Als Antwort zu: Re: Linkschreibung, England und Demokratie geschrieben von Hokey am August 11. 2004 um 11:41:42:

Hi hokey,

: Entschuldige, aber das ist, um es mit den Worten Peter Scholl-Latours zu sagen, Bullshit. ....

Äääh - du brauchst dich nicht zu entschuldigen - ich hab ja nur den Kommentar wiedergegeben und finde diesen diskussionswürdig.

:Das Recht auf freie Meinungsäußerung ist, ebenso wie unsere Anwälte und Bürgerinitiativen, eine wichtige Komponente, durch die Demokratie erst funktionieren kann. Jeder Machthaber muss wissen, dass ihm jederzeit auf die Finger geguckt wird, jeder Entscheider muss wissen, dass seine Entscheidung (jederzeit und von jedermann) hinterfragt werden kann und muss. Demokratie bedeutet eben nicht, dass eine Partei vier Jahre lang machen kann, was sie möchte und nach ihr dann die Sintflut. Demokratie bedeutet Diskurs, Dikurs, Diskurs. Wenn in Frankfurt der Flughafen ausgebaut werden soll, dann haben die Anwohner das gute Recht eine Initiative dagegen zu gründen, genauso, wie die Lobbyisten des Flughafens versuchen, die Politik für ihre Sache zu gewinnen.

Im Prinzip d'accord.
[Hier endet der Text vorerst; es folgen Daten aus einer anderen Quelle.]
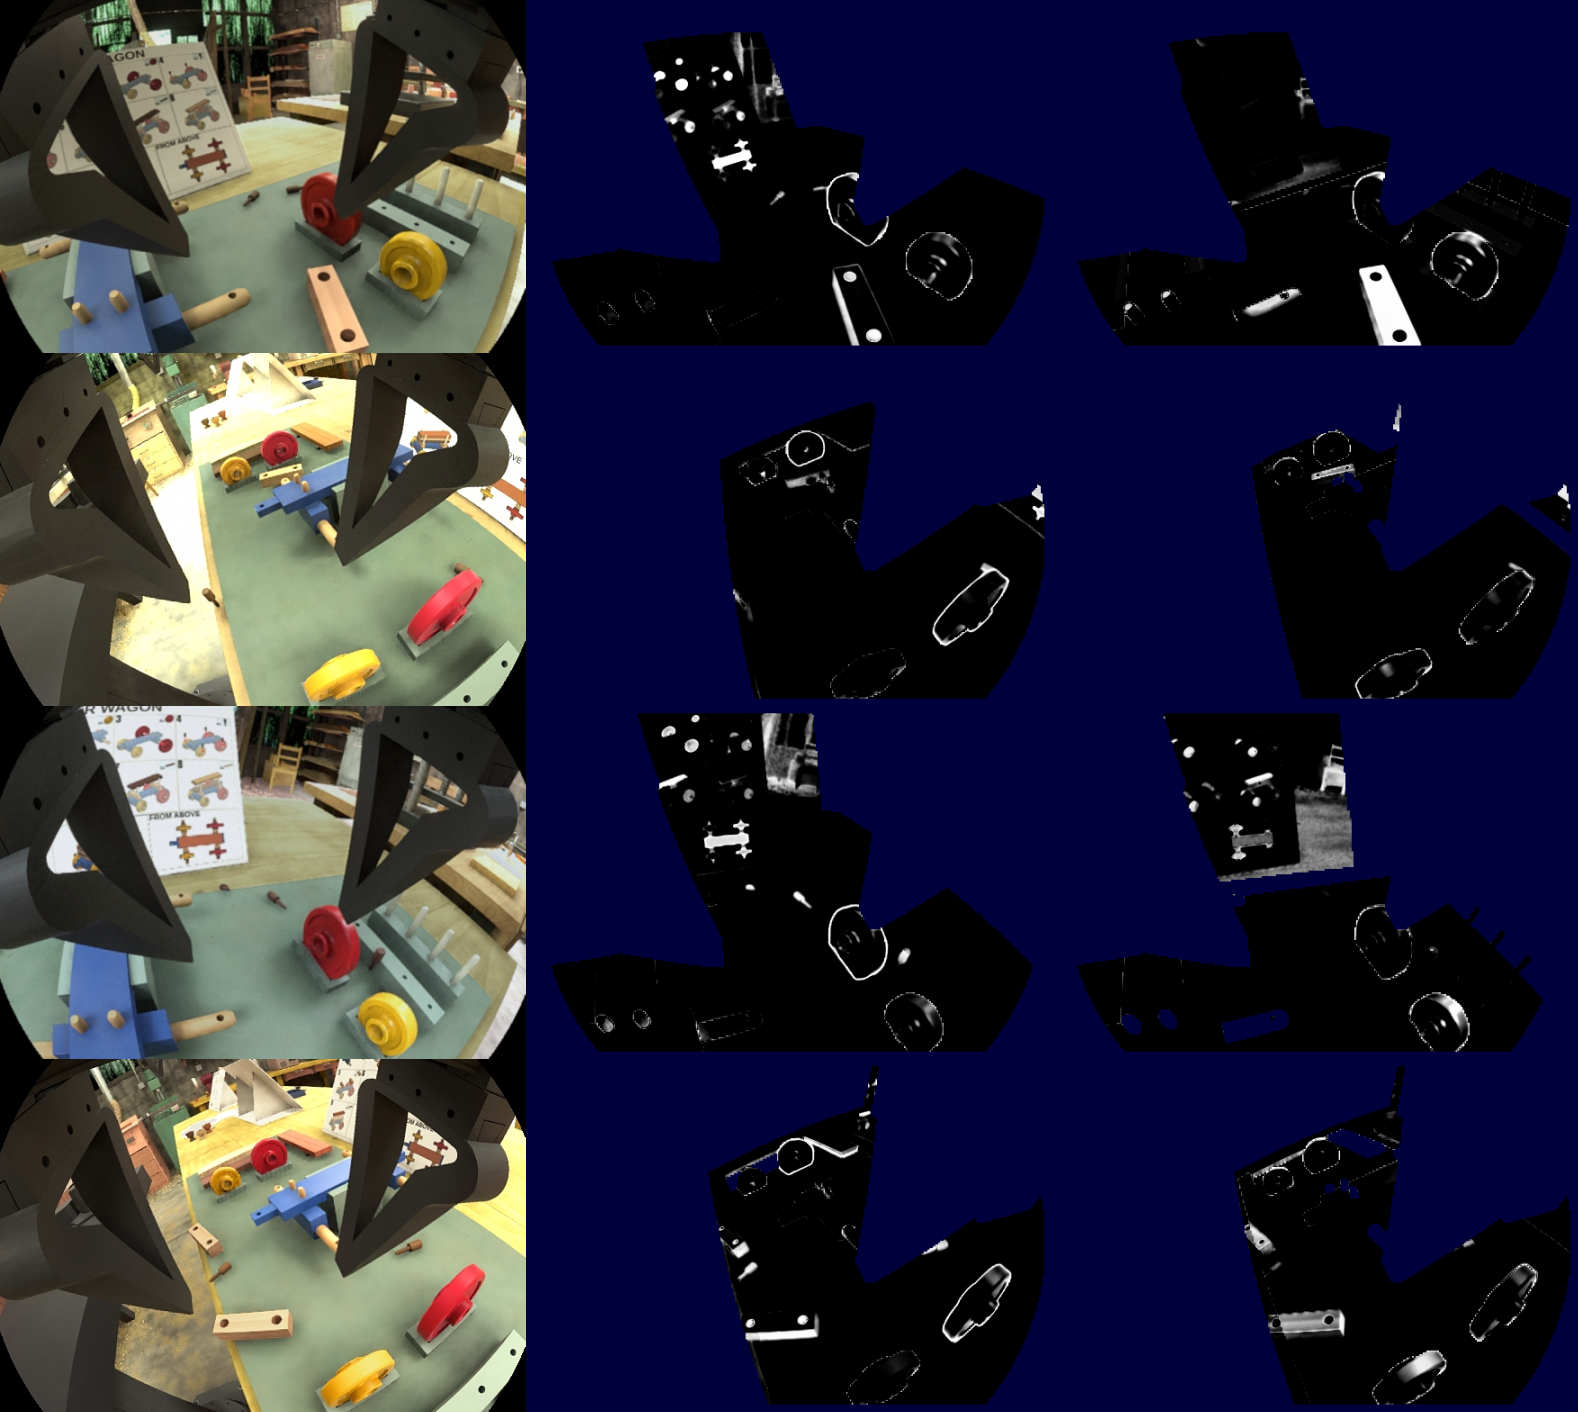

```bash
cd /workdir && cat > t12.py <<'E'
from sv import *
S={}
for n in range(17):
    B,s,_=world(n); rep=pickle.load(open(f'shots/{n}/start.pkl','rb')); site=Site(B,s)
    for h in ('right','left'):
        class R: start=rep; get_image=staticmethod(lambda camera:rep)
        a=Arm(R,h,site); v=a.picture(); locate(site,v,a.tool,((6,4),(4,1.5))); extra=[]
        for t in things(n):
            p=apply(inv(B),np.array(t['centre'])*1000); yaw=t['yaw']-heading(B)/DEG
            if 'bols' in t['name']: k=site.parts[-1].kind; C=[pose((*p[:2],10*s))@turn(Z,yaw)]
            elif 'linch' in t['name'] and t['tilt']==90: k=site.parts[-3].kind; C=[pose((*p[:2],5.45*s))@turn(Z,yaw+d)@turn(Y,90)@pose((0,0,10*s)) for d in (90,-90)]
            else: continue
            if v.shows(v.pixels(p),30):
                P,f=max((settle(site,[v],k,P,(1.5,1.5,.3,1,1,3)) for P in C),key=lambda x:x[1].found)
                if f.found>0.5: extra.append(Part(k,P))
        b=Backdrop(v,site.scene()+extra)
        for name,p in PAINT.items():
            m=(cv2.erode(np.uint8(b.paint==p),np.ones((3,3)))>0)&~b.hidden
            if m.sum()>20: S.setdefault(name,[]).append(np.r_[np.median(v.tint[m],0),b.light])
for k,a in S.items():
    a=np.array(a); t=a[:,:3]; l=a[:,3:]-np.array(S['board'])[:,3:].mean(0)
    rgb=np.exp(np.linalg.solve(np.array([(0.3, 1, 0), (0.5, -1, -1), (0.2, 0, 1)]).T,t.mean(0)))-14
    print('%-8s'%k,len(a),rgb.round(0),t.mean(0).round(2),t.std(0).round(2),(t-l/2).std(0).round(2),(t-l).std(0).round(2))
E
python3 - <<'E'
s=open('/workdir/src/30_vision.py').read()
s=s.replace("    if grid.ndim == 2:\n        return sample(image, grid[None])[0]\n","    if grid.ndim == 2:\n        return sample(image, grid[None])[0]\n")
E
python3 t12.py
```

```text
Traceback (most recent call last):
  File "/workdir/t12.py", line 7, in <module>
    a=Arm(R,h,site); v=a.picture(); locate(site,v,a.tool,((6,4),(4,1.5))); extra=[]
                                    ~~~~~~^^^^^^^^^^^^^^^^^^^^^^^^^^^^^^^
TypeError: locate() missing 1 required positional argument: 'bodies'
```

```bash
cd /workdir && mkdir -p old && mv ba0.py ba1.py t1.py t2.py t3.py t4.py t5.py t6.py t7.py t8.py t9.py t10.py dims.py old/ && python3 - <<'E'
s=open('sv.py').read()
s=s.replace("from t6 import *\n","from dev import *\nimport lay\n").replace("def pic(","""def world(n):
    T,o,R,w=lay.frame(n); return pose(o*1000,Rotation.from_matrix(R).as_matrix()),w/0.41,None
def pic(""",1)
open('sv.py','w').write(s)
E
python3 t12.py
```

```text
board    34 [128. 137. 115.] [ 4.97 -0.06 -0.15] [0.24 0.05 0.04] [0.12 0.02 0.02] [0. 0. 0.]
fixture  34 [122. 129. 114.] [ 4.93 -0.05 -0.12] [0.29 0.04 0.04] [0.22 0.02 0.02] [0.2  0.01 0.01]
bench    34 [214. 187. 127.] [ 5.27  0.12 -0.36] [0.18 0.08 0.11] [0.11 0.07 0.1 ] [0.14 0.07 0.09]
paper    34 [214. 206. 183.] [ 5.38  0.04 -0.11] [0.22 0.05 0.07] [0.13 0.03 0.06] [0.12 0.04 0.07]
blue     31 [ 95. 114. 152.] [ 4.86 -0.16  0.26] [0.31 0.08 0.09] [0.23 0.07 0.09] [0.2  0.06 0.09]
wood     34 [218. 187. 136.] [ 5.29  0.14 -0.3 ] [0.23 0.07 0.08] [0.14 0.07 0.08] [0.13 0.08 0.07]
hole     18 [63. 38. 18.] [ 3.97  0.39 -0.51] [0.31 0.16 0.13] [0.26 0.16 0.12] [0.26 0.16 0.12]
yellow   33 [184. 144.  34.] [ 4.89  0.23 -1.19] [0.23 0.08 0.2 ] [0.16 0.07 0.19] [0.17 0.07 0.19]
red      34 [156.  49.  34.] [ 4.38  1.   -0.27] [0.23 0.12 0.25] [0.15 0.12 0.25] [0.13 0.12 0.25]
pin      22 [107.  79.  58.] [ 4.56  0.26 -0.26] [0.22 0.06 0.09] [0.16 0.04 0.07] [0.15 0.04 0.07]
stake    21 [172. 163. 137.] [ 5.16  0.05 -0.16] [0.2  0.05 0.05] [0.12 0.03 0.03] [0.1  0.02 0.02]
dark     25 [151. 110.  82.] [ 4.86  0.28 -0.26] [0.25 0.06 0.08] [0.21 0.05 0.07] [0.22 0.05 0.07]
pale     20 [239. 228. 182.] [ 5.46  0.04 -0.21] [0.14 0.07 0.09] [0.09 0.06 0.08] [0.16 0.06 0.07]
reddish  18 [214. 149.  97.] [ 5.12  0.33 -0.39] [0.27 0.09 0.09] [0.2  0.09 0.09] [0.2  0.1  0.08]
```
Wenn eine Partei Wahlkampfversprechen bricht, nach einem Jahr an der Regierung ohne Vorankündigung die Todesstrafe einführt, aus heiterem Himmel alle Millionäre steuerbefreit, usw. - klar, ab auf die Straße, Anwälte einschalten und, und, und.

Aber heißt denn Demokratie "nur", dass ich meine Meinung sagen darf, dass ich 'ne Bügerinitiative gründen darf, dass ich auf die Straße gehen darf, dass ich 'ne Partei gründen darf? Wo sind denn da meine Pflichten? Heißt Demokratie nicht auch, dass ich dass akzeptieren muss, was die Mehrheit will?

Hey - ich weiss, dass hier bei uns so einiges nicht stimmt (gelinde gesagt), aber manchmal habe ich das Gefühl, dass für jeden Firlefanz 'ne Bürgerinitiative gegründet wird. Und je schneller etwas rückgängig gemacht umso häufiger werden Proteste kommen.

Haben unsere Zeitungen erst jetzt von der Rechtschreibreform erfahren? Oder war damals grad kein Sommerloch?

: Die Schreibung ist (bis heute zumindest), kein Gesetz. Jeder (sofern nicht im Staatsdienst) kann schreiben, wie er will. Dieses Recht nehmen sich die Zeitungen. Hat mit Demokratie im Prinzip gar nichts zu tun, und ist nichts weiter als eine Meinungsäußerung. Folge ist nun eine vehemente Debatte (weder Gen-, Klon-, oder PID-Debatte wurden so heftig geführt wie die aktuelle Rechtschreibdebatte...), die vielleicht zu einem produktiven Ergebnis führt. Ist das der Fall, dann hat die Demokratie einmal mehr bewiesen, dass sie funktioniert ...

Sicher - die Rechtschreibung ist kein Gesetz - aber haben (speziell die überregionalen und großen) Medien nicht eine gewisse Verpflichtung? Sie können ja gerne (und müssen) schreiben, dass dieses und jenes ihrer Meinung nach falsch ist - aber sie führen es auch gleichzeitig durch. Wenn durch diese Aktion wirklich wieder die "alte" Rechtschreibung eingeführt wird (ohne Neuwahlen, ohne Volksabstimmung), dann ist es für mich kein Sieg der Demokratie sondern lediglich der Beweis für die Macht der Medien. (Da kann die Bild noch tausendmal schreiben, dass sie bei einer Umfrage festgestellt haben, dass 80% der Deutschen wieder die "alte" wollen.)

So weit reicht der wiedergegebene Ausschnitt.